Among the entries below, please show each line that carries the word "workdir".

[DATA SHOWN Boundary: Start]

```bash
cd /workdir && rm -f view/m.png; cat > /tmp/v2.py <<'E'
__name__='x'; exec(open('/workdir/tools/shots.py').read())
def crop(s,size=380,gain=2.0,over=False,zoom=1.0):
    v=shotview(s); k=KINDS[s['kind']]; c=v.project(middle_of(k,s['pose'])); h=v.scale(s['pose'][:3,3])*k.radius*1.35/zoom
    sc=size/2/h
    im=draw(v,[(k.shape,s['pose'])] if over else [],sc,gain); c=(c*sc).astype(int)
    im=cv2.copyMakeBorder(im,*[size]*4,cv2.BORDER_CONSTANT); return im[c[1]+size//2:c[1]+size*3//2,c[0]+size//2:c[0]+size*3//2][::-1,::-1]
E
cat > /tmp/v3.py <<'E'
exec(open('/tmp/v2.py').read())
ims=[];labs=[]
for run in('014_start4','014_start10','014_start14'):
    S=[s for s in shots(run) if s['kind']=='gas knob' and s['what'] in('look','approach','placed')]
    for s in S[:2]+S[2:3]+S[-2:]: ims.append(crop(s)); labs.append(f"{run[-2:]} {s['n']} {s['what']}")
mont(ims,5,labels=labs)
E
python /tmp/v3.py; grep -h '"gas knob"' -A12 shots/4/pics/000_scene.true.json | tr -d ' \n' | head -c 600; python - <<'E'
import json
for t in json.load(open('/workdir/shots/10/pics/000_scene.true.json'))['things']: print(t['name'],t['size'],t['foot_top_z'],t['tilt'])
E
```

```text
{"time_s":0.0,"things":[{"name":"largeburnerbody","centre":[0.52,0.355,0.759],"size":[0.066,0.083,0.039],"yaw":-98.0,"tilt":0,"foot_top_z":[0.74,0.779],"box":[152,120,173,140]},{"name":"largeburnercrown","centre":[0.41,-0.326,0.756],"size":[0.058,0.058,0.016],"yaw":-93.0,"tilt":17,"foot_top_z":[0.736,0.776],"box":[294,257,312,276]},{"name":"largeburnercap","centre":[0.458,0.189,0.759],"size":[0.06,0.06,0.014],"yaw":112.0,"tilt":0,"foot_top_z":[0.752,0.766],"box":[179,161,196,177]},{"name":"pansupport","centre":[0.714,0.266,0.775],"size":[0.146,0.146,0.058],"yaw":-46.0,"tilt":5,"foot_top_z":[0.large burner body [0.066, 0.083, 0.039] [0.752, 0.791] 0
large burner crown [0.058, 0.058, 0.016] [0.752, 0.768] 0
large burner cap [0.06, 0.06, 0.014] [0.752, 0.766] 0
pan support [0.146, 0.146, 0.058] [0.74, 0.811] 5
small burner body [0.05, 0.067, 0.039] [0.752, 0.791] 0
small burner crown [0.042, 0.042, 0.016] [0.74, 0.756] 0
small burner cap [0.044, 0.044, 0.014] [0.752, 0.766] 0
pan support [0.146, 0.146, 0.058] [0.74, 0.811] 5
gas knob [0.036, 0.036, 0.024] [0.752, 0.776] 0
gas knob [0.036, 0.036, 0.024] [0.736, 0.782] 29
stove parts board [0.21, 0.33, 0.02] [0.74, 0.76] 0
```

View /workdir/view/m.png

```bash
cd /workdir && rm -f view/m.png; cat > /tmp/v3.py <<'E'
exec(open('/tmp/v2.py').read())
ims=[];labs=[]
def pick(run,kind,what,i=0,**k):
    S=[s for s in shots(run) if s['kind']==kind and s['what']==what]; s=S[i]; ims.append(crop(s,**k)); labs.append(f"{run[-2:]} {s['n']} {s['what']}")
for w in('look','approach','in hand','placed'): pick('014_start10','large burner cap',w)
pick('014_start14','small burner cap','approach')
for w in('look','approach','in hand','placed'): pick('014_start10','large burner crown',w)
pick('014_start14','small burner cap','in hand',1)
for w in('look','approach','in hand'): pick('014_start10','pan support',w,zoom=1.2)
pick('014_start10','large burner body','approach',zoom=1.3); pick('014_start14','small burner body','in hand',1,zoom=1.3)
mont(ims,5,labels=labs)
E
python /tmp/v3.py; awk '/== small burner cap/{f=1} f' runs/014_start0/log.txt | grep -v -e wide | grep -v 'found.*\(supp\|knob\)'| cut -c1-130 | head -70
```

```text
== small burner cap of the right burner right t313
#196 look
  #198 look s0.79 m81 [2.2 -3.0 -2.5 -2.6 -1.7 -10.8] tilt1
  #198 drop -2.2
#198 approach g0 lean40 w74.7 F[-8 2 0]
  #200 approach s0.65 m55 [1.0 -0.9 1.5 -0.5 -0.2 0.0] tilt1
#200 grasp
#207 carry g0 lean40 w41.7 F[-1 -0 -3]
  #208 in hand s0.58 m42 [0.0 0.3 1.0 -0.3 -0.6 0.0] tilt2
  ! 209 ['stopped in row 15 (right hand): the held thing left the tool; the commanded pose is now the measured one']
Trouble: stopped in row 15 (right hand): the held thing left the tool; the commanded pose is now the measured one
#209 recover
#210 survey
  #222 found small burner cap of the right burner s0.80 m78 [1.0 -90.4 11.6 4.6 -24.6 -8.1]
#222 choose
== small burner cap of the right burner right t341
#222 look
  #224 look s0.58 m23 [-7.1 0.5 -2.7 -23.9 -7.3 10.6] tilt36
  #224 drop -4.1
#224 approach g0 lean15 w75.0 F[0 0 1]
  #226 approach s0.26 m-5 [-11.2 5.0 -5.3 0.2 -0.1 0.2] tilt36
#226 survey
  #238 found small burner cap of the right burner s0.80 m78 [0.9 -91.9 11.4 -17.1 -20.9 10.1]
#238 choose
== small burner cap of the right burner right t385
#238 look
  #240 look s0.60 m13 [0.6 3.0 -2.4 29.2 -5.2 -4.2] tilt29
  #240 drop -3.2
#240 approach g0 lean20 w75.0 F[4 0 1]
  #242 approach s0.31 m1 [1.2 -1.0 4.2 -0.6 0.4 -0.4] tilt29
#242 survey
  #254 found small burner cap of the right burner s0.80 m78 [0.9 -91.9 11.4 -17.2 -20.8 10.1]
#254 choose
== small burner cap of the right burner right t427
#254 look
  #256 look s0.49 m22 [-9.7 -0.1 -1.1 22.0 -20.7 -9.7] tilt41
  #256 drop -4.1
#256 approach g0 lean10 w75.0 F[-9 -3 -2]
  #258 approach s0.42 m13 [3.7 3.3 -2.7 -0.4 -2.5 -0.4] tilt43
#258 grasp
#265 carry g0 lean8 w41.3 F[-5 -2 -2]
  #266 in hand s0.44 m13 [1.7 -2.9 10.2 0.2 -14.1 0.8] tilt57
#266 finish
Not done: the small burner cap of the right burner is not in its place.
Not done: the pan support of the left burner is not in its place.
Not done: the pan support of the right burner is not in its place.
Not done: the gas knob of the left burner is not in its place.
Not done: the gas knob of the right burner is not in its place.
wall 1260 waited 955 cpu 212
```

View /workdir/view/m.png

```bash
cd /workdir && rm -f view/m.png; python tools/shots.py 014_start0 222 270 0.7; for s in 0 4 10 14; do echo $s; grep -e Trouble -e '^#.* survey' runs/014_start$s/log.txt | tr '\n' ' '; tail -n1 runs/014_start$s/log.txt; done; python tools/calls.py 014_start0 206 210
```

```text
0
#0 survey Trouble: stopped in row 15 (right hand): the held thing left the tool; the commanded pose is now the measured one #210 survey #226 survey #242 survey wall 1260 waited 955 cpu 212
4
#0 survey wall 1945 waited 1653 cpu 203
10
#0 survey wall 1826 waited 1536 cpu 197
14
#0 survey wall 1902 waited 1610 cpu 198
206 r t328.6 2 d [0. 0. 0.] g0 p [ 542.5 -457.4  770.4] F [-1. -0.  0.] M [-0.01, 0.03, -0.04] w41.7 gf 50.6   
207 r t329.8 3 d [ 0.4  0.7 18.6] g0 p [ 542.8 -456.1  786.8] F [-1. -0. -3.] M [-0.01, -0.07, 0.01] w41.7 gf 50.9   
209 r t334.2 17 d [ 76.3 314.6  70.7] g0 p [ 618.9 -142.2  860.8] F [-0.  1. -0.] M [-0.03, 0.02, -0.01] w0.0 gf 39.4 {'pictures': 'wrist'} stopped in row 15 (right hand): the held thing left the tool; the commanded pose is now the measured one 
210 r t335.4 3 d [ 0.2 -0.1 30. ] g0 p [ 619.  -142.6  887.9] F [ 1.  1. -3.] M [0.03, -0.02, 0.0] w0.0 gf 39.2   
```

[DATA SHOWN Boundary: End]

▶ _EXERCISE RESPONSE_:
cd /workdir && rm -f view/m.png; cat > /tmp/v2.py <<'E'
__name__='x'; exec(open('/workdir/tools/shots.py').read())
for t in json.load(open('/workdir/shots/10/pics/000_scene.true.json'))['things']: print(t['name'],t['size'],t['foot_top_z'],t['tilt'])
View /workdir/view/m.png
cd /workdir && rm -f view/m.png; cat > /tmp/v3.py <<'E'
View /workdir/view/m.png
cd /workdir && rm -f view/m.png; python tools/shots.py 014_start0 222 270 0.7; for s in 0 4 10 14; do echo $s; grep -e Trouble -e '^#.* survey' runs/014_start$s/log.txt | tr '\n' ' '; tail -n1 runs/014_start$s/log.txt; done; python tools/calls.py 014_start0 206 210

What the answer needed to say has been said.